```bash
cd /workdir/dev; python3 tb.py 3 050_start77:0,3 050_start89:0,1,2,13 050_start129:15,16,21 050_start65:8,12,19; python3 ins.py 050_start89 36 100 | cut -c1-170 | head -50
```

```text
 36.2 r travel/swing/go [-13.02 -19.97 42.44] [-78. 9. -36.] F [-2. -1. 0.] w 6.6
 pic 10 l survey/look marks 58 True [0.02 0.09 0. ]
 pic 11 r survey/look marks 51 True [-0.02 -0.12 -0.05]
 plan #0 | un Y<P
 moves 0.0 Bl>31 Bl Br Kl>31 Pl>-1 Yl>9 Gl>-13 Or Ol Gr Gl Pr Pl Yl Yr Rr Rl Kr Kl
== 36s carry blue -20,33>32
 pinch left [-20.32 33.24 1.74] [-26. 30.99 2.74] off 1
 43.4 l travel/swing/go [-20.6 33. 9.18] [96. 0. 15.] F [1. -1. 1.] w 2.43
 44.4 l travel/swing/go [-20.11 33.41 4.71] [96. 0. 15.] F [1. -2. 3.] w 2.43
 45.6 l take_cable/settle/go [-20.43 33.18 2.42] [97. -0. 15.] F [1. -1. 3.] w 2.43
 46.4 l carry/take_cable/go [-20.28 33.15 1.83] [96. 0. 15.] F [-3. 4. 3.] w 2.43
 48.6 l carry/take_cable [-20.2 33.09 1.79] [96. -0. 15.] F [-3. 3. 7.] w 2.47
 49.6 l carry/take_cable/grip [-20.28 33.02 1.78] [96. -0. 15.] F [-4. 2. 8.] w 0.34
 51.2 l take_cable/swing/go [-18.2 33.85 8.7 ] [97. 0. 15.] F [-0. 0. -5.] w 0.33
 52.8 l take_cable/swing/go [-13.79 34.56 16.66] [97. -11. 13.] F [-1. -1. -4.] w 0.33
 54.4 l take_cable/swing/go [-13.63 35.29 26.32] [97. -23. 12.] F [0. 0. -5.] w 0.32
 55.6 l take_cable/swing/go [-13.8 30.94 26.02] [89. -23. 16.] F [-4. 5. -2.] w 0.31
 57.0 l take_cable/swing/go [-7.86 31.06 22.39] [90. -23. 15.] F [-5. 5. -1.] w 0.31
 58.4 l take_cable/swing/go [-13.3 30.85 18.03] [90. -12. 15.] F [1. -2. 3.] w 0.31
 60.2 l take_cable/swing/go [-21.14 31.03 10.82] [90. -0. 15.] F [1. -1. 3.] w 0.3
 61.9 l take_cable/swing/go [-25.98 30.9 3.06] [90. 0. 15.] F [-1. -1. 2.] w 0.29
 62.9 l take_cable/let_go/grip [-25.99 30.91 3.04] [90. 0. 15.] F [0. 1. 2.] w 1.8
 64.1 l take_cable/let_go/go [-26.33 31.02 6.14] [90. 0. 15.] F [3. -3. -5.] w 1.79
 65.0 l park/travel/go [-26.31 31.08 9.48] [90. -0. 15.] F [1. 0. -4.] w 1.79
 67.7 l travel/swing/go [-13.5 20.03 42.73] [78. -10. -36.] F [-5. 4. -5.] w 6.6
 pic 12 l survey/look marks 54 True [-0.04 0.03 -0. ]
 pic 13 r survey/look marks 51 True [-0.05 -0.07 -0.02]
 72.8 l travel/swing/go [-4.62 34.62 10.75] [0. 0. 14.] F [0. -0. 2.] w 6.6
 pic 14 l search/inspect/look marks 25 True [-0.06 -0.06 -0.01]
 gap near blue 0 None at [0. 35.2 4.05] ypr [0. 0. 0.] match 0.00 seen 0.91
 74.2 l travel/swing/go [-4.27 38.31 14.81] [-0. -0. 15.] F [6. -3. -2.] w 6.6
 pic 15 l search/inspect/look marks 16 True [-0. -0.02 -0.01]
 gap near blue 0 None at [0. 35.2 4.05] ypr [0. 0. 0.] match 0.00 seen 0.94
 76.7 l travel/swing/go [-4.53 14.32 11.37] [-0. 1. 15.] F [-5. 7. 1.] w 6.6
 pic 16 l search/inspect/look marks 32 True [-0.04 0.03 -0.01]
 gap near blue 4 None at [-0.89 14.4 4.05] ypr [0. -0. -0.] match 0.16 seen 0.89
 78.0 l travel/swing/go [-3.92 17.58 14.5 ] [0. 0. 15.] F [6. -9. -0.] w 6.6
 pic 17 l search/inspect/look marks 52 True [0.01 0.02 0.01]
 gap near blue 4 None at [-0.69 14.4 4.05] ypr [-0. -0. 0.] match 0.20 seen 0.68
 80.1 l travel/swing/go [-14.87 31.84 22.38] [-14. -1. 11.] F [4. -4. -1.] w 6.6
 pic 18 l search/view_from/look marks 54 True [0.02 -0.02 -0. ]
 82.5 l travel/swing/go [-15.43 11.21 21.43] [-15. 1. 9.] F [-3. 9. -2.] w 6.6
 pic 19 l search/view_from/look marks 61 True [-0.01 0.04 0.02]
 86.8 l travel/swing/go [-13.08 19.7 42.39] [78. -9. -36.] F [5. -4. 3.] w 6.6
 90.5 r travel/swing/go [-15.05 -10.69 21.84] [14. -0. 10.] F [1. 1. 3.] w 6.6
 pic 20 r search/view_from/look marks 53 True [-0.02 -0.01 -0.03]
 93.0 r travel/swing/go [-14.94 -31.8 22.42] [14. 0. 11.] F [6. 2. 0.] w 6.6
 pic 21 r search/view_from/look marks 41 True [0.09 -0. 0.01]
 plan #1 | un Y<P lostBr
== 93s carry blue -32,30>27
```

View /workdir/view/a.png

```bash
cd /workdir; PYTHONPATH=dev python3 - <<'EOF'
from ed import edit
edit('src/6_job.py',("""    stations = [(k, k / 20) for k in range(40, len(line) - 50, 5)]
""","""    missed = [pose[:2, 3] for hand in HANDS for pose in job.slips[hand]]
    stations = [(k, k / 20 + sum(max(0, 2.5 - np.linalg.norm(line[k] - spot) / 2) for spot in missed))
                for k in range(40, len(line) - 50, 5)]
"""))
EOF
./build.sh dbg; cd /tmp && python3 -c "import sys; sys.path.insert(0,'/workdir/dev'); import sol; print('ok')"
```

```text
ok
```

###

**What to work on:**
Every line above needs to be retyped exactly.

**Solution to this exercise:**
```bash
cd /workdir/dev; python3 tb.py 3 050_start77:0,3 050_start89:0,1,2,13 050_start129:15,16,21 050_start65:8,12,19; python3 ins.py 050_start89 36 100 | cut -c1-170 | head -50
```

```text
 36.2 r travel/swing/go [-13.02 -19.97 42.44] [-78. 9. -36.] F [-2. -1. 0.] w 6.6
 pic 10 l survey/look marks 58 True [0.02 0.09 0. ]
 pic 11 r survey/look marks 51 True [-0.02 -0.12 -0.05]
 plan #0 | un Y<P
 moves 0.0 Bl>31 Bl Br Kl>31 Pl>-1 Yl>9 Gl>-13 Or Ol Gr Gl Pr Pl Yl Yr Rr Rl Kr Kl
== 36s carry blue -20,33>32
 pinch left [-20.32 33.24 1.74] [-26. 30.99 2.74] off 1
 43.4 l travel/swing/go [-20.6 33. 9.18] [96. 0. 15.] F [1. -1. 1.] w 2.43
 44.4 l travel/swing/go [-20.11 33.41 4.71] [96. 0. 15.] F [1. -2. 3.] w 2.43
 45.6 l take_cable/settle/go [-20.43 33.18 2.42] [97. -0. 15.] F [1. -1. 3.] w 2.43
 46.4 l carry/take_cable/go [-20.28 33.15 1.83] [96. 0. 15.] F [-3. 4. 3.] w 2.43
 48.6 l carry/take_cable [-20.2 33.09 1.79] [96. -0. 15.] F [-3. 3. 7.] w 2.47
 49.6 l carry/take_cable/grip [-20.28 33.02 1.78] [96. -0. 15.] F [-4. 2. 8.] w 0.34
 51.2 l take_cable/swing/go [-18.2 33.85 8.7 ] [97. 0. 15.] F [-0. 0. -5.] w 0.33
 52.8 l take_cable/swing/go [-13.79 34.56 16.66] [97. -11. 13.] F [-1. -1. -4.] w 0.33
 54.4 l take_cable/swing/go [-13.63 35.29 26.32] [97. -23. 12.] F [0. 0. -5.] w 0.32
 55.6 l take_cable/swing/go [-13.8 30.94 26.02] [89. -23. 16.] F [-4. 5. -2.] w 0.31
 57.0 l take_cable/swing/go [-7.86 31.06 22.39] [90. -23. 15.] F [-5. 5. -1.] w 0.31
 58.4 l take_cable/swing/go [-13.3 30.85 18.03] [90. -12. 15.] F [1. -2. 3.] w 0.31
 60.2 l take_cable/swing/go [-21.14 31.03 10.82] [90. -0. 15.] F [1. -1. 3.] w 0.3
 61.9 l take_cable/swing/go [-25.98 30.9 3.06] [90. 0. 15.] F [-1. -1. 2.] w 0.29
 62.9 l take_cable/let_go/grip [-25.99 30.91 3.04] [90. 0. 15.] F [0. 1. 2.] w 1.8
 64.1 l take_cable/let_go/go [-26.33 31.02 6.14] [90. 0. 15.] F [3. -3. -5.] w 1.79
 65.0 l park/travel/go [-26.31 31.08 9.48] [90. -0. 15.] F [1. 0. -4.] w 1.79
 67.7 l travel/swing/go [-13.5 20.03 42.73] [78. -10. -36.] F [-5. 4. -5.] w 6.6
 pic 12 l survey/look marks 54 True [-0.04 0.03 -0. ]
 pic 13 r survey/look marks 51 True [-0.05 -0.07 -0.02]
 72.8 l travel/swing/go [-4.62 34.62 10.75] [0. 0. 14.] F [0. -0. 2.] w 6.6
 pic 14 l search/inspect/look marks 25 True [-0.06 -0.06 -0.01]
 gap near blue 0 None at [0. 35.2 4.05] ypr [0. 0. 0.] match 0.00 seen 0.91
 74.2 l travel/swing/go [-4.27 38.31 14.81] [-0. -0. 15.] F [6. -3. -2.] w 6.6
 pic 15 l search/inspect/look marks 16 True [-0. -0.02 -0.01]
 gap near blue 0 None at [0. 35.2 4.05] ypr [0. 0. 0.] match 0.00 seen 0.94
 76.7 l travel/swing/go [-4.53 14.32 11.37] [-0. 1. 15.] F [-5. 7. 1.] w 6.6
 pic 16 l search/inspect/look marks 32 True [-0.04 0.03 -0.01]
 gap near blue 4 None at [-0.89 14.4 4.05] ypr [0. -0. -0.] match 0.16 seen 0.89
 78.0 l travel/swing/go [-3.92 17.58 14.5 ] [0. 0. 15.] F [6. -9. -0.] w 6.6
 pic 17 l search/inspect/look marks 52 True [0.01 0.02 0.01]
 gap near blue 4 None at [-0.69 14.4 4.05] ypr [-0. -0. 0.] match 0.20 seen 0.68
 80.1 l travel/swing/go [-14.87 31.84 22.38] [-14. -1. 11.] F [4. -4. -1.] w 6.6
 pic 18 l search/view_from/look marks 54 True [0.02 -0.02 -0. ]
 82.5 l travel/swing/go [-15.43 11.21 21.43] [-15. 1. 9.] F [-3. 9. -2.] w 6.6
 pic 19 l search/view_from/look marks 61 True [-0.01 0.04 0.02]
 86.8 l travel/swing/go [-13.08 19.7 42.39] [78. -9. -36.] F [5. -4. 3.] w 6.6
 90.5 r travel/swing/go [-15.05 -10.69 21.84] [14. -0. 10.] F [1. 1. 3.] w 6.6
 pic 20 r search/view_from/look marks 53 True [-0.02 -0.01 -0.03]
 93.0 r travel/swing/go [-14.94 -31.8 22.42] [14. 0. 11.] F [6. 2. 0.] w 6.6
 pic 21 r search/view_from/look marks 41 True [0.09 -0. 0.01]
 plan #1 | un Y<P lostBr
== 93s carry blue -32,30>27
```

View /workdir/view/a.png

```bash
cd /workdir; PYTHONPATH=dev python3 - <<'EOF'
from ed import edit
edit('src/6_job.py',("""    stations = [(k, k / 20) for k in range(40, len(line) - 50, 5)]
""","""    missed = [pose[:2, 3] for hand in HANDS for pose in job.slips[hand]]
    stations = [(k, k / 20 + sum(max(0, 2.5 - np.linalg.norm(line[k] - spot) / 2) for spot in missed))
                for k in range(40, len(line) - 50, 5)]
"""))
EOF
./build.sh dbg; cd /tmp && python3 -c "import sys; sys.path.insert(0,'/workdir/dev'); import sol; print('ok')"
```

```text
ok
```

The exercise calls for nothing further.